En castillan "retraite" se dit "jubilation". Voilà qui est clair.
Le plus grand dérèglement de l'esprit, c'est de croire les choses par ce que l'on veut qu'elles soient, et non par ce qu'on a vu qu'elles sont en effet.
(Bossuet)
Ne pense pas comme ça t'arrange.
(Jean Riboud Président de Schlumberger à son fils.)

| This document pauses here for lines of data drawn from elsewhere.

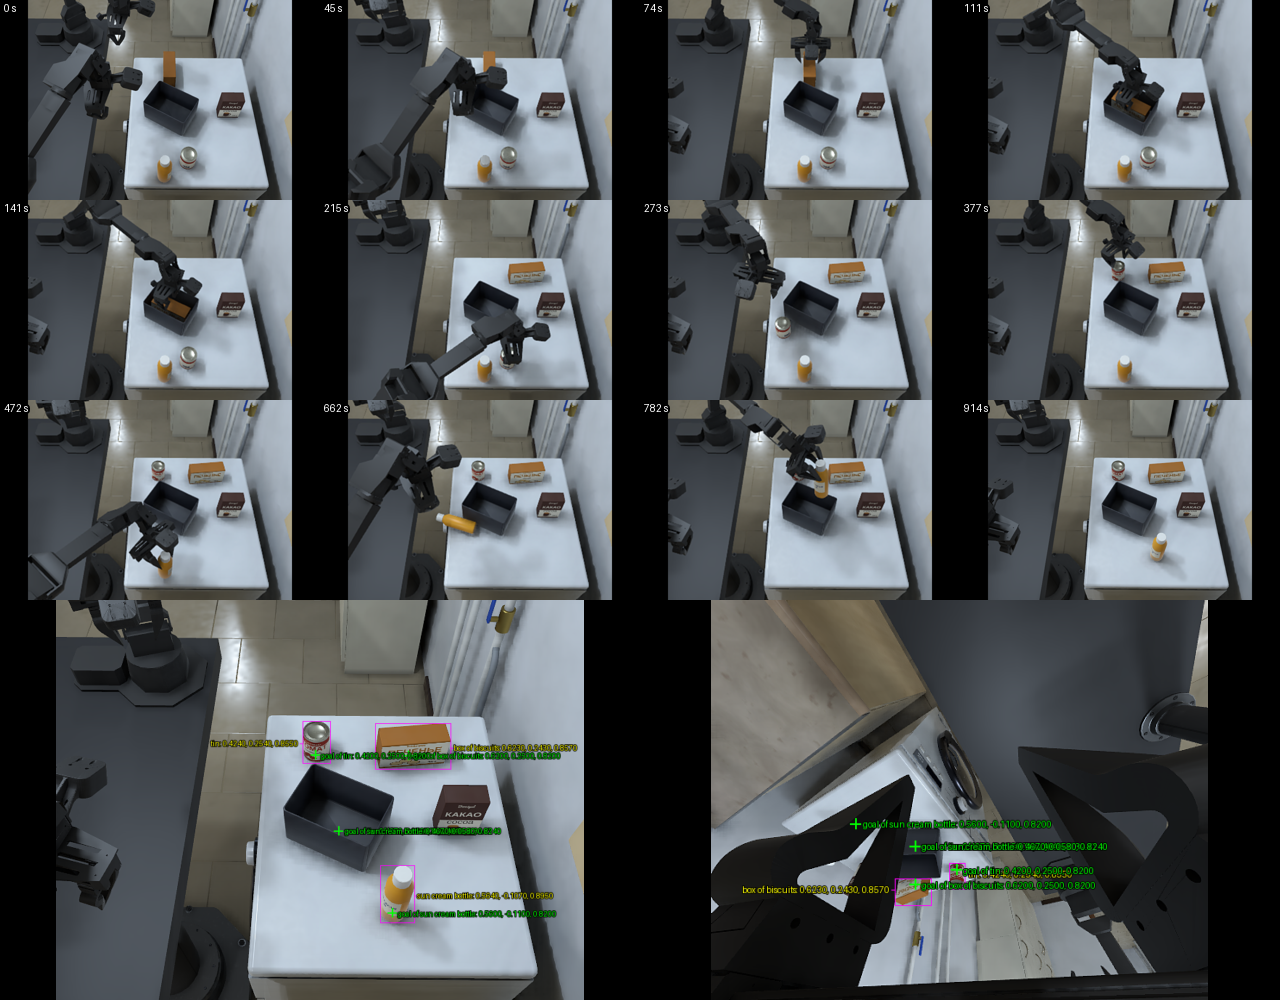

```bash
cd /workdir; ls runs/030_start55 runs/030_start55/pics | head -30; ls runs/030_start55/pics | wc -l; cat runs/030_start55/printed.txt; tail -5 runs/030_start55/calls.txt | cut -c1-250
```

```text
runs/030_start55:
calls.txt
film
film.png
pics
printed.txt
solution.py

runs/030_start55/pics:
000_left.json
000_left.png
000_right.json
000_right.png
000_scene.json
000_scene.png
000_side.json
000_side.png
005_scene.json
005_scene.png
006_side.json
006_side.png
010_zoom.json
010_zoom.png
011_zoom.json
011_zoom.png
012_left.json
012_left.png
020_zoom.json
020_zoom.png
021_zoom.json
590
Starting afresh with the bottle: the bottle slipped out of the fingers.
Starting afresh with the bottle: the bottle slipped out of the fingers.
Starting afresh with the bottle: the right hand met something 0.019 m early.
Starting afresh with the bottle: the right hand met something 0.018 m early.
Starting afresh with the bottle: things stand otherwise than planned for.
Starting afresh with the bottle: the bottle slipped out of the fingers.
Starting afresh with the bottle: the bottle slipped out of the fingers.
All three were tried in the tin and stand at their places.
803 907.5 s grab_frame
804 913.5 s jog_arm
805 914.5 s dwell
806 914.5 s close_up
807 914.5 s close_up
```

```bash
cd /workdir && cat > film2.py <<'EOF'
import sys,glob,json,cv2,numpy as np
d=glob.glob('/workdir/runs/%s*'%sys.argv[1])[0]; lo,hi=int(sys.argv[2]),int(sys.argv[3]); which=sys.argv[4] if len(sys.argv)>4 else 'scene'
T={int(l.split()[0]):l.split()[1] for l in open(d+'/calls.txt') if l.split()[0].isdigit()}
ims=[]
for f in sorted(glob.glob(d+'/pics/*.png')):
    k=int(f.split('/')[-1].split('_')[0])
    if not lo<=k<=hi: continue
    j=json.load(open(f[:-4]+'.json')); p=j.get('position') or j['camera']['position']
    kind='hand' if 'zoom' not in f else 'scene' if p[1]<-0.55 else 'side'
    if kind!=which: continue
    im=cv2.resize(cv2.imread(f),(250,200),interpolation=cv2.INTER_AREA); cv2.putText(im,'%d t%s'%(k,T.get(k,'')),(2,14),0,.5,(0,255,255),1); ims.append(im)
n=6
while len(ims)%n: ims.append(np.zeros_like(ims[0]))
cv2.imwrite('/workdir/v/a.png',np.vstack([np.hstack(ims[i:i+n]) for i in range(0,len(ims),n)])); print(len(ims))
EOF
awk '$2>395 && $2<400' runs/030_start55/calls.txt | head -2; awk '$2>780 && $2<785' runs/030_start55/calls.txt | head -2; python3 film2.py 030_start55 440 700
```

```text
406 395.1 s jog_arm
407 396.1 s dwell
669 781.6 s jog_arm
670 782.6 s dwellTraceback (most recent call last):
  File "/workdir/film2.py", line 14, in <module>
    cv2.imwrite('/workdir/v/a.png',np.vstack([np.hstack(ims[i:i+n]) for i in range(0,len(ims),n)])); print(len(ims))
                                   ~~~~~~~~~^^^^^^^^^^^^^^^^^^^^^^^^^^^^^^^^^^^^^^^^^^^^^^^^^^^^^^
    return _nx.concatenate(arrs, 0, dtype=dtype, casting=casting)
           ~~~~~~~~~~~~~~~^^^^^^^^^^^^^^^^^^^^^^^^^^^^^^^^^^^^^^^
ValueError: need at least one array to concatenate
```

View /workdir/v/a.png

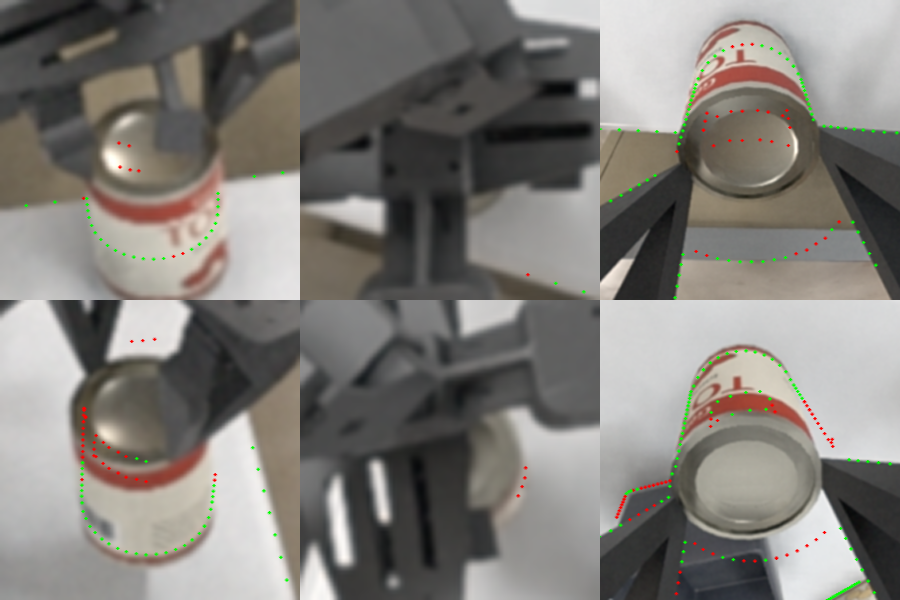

Je ne manquais pas d'oeil, ni de sensibilité mais mon ignorance était totale et mon éveil fut tardif. Allant pour la première fois en Italie à dix-huit ans, en 1950, à l'occasion de l'Année sainte, je fus impressionné par l'architecture, qui, grâce peut-être à l'hérédité d'une famille paternelle de maçons, m'a intéressé dès l'enfance; en revanche, je dois confesser que la peinture me laissa assez indifférent, qu'il s'agisse des fresques de Giotto à Assise où commença notre voyage, des musées du Vatican que nous parcourûmes au pas de charge, ou des Offices où je fus plus impressionné par les vues qu'offre la galerie du musée sur le Palazzo Vecchio et sur l'Arno que par les cimaises. Non seulement les noms de Ghirlandajo et de Botticelli même ne me disaient pas grand-chose, mais, tout simplement, je ne savais pas regarder et je n'avais personne près de moi, maître, parent ou ami, pour me donner d'utiles leçons. J'en recevrai plus tard de gens de métier qui, beaucoup plus que les livres, m'aideront à lire un tableau, y compris des astuces comme celle que m'a apprise un jour Jean Lescure à l'Académie, à Venise, et qui consiste à utiliser des jumelles de théâtre pour isoler et goûter un détail.
Chapitre IV, La fréquentation des oeuvres, p183-184.